Black Brook Hydro Dam, Apple River, Little Falls, Wisconsin

If you asked someone what the most important product produced in the Deer Park area was, odds are they would not think of electricity.

The Black Brook Hydro power plant has taken on new importance in the 2003 era. It generates electric power using only the water flowing down the Apple River without pollution, heating, radiation, noise or environmental damage for about 600 homes.

Danger Water May Rise Suddenly
In mid-April 2003 all water is passing through one generator only and the discharge end shown above is typically quiet.

Black Brook Hydro Dam
Because of heavy rain the Black Brook Dam power plant is producing more power than usual during the summer of 2002 as pictured on August 25, 2002.

The dam has a 400 KW and a 220 KW generator of 1919 vintage quietly producing pollution-free power. Steve Martinson, dam operator, says with the high water of 2002 the dam is grossing 400 dollars a day on the wholesale power market.

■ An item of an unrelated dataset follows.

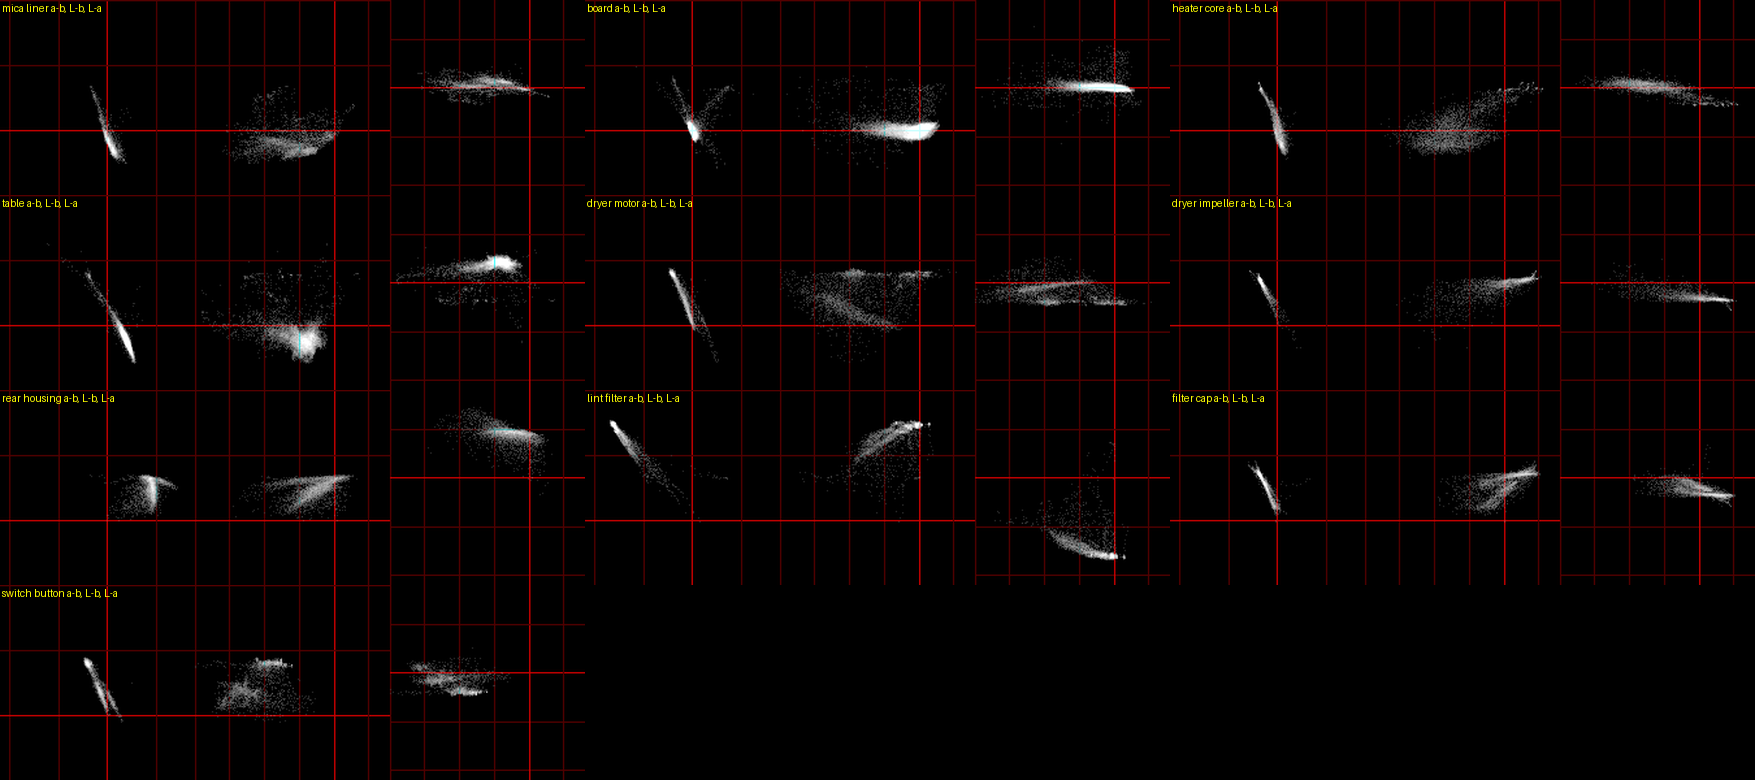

The dam's turbines produce the equivalent of 500 horsepower.

On September 8, 2002 he said the water in the reservoir was about 6 inches too high because Amery was letting lots of water go through their dam. But he said if he opened more flood gates to lower the pool quickly he would flood the highway 65 bridge.

A long-time Black Brook area resident, Steve maintains the facility with TLC keeping the structure and spillway clean and operating smoothly.

The power of the Apple turns the rotor winding excited with direct current causing a rotating magnetic field. The magnetic field passes through wires in the stator (the stator winding embedded in the core) producing electricity.

The problem is finding the considerable amount of energy necessary to rotate the shaft at the lowest expense in labor, equipment and in 2003 minimal damage to the environment.

Steve Martinson, dam operator for North American Hydro Inc., a Neshkoro, Wisconsin company, poses in front of a 220 KW generator.

Generator Room, Black Brook Dam, Little Falls Wisconsin

During the 1950's Black Brook was maintained by a resident dam operator as a peaking operation. In the morning hours the Apple downstream would be nearly dry, rising by early evening to near flood stage levels as water was fed through the generator turbine. Today the Black Brook operation has two small generators and it can generate power during low water providing a steady flow of power 24 hours a day, year-round.

The dam operator works on a part time basis, about 2 hours a day. The dam has been abandoned in the recent past but is now economically viable with smart management and equipment that fits the river.

Black Brook Dam can feed power to users nearby with minimal line losses. The trend 20 years ago was to build very large power plants. The trend in the 2000's is to build smaller plants near the point of use with natural gas-powered turbines as the current leading choice.

Black Brook Dam Electric Panel
A vintage control panel manufactured by Electric Machinery, Minneapolis, MN many years ago that monitors each generator and keeps the Black Brook facility in sync with the Midwest area power grid. If the plant gets out of sync the facility is knocked off-line. Power plants and grids out of sync with each other would melt down if connected together.

The two light bulbs and the meter on the panel in the upper right hand corner indicate when the generators are in sync with the power grid. When the lights are off and the needle is in the middle, no voltage is present between the grid and Black Brook signifying a zero-voltage (safe) condition to connect. Steve says lightning will throw the facility out of sync and he has to reset the operation.

Not pictured is a monorail crane hoist in the high ceiling. This is necessary to service and repair the equipment over the long service life of a generator. The high ceiling is necessary when pulling the long shaft with the turbine submerged below the surface of the Apple.